First hierarch of the Romanian Church from 1947 to 1976.
This patriarch was a great figure for his church, the Orthodox Church of Romania, and for the Orthodox Catholic Church of France.
He acceded to the patriarchal function during the period of communist takeover of his country, a period of violent persecution of Christians. This accession happened as follows:
During the 1939-1945 war, the future patriarch Justinian was a parish priest.

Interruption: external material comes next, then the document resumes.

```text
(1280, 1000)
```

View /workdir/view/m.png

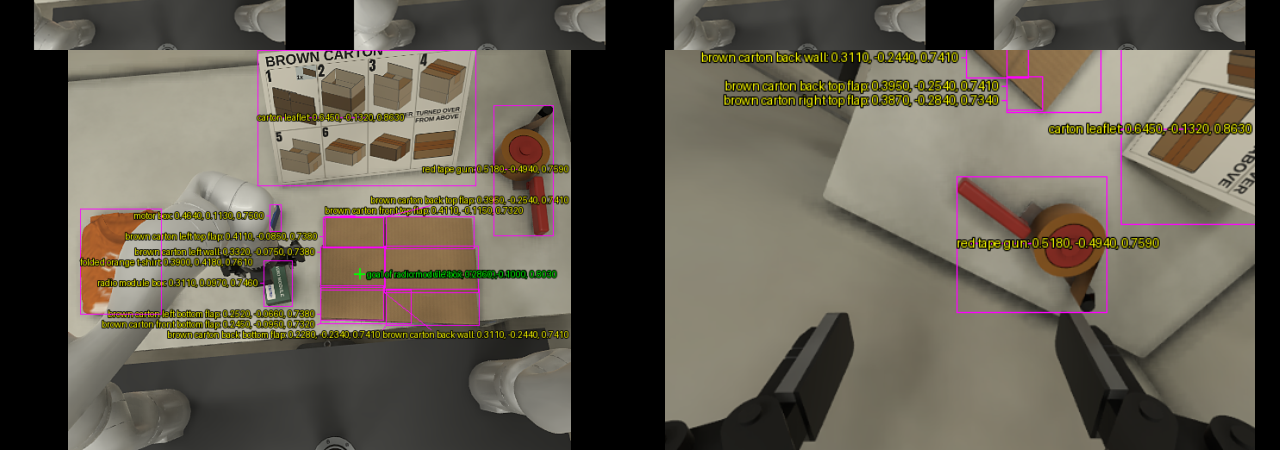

Romania was at war with the Germans. He was given the opportunity to help the secretary of the Communist Party (Georghiu Dej) hide from Nazi prosecution. When the victorious Soviet Russians imposed communist rule on Romania, the Romanian party secretary became the country's strongman. He remembered the priest who hid him and arranged for him to become bishop and patriarch.
This step made of authority and recognition somewhat attenuated the roughness of the life of the Rumanian church under the yoke of the communists, well decided to suppress Christianity in Rumania. The Patriarch had to be (and was) absolutely respected.
A man attached to parish life, Justinien was gentle. He was loved by his people.
In April 1967, on the recommendation of the Romanian emigrant priest, Virgile Georgiu (1) (the author of the novel "the twenty-fifth hour"), the archpriest Father, Eugraph Kovalevsky, who had become Bishop Jean de Saint-Denis, surrendered in Bucharest with Patriarch Justinian, to submit to him the question of the Orthodox Church of France which found itself without canonical attachment since the birth in heaven, on July 2, 1966, of the Holy Archbishop Jean of Shanghai and San Francisco, protector within the Russian Church Abroad of the Western faithful.
The Patriarch received Bishop John as head (head) of the Church, gave him the Holy Chrism and waited, asking for it, for the favor of the regime to receive and bless the Church of France in canonical protection and obedience. of the Church of Romania.
This happened in 1972, when the regime loosened its grip and under the presidency of Justinian, the Council of Bishops decided to accept and protect the French Orthodox.
On a trip, leaving the country for the first time, Patriarch Justinian visited the Abbey of Chevetogne in Belgium, the bi-ritual, Latin-Slavonic Benedictine abbey. There he decided to consecrate a new bishop for the Church of France, Bishop Jean de Saint-Denis having been born in heaven on January 30, 1970.
(1) Father Virgil refused to know the Romanian Church of the time, knowing that it was led and mistreated by the communist regime. He knew, however, the quality of the Patriarch.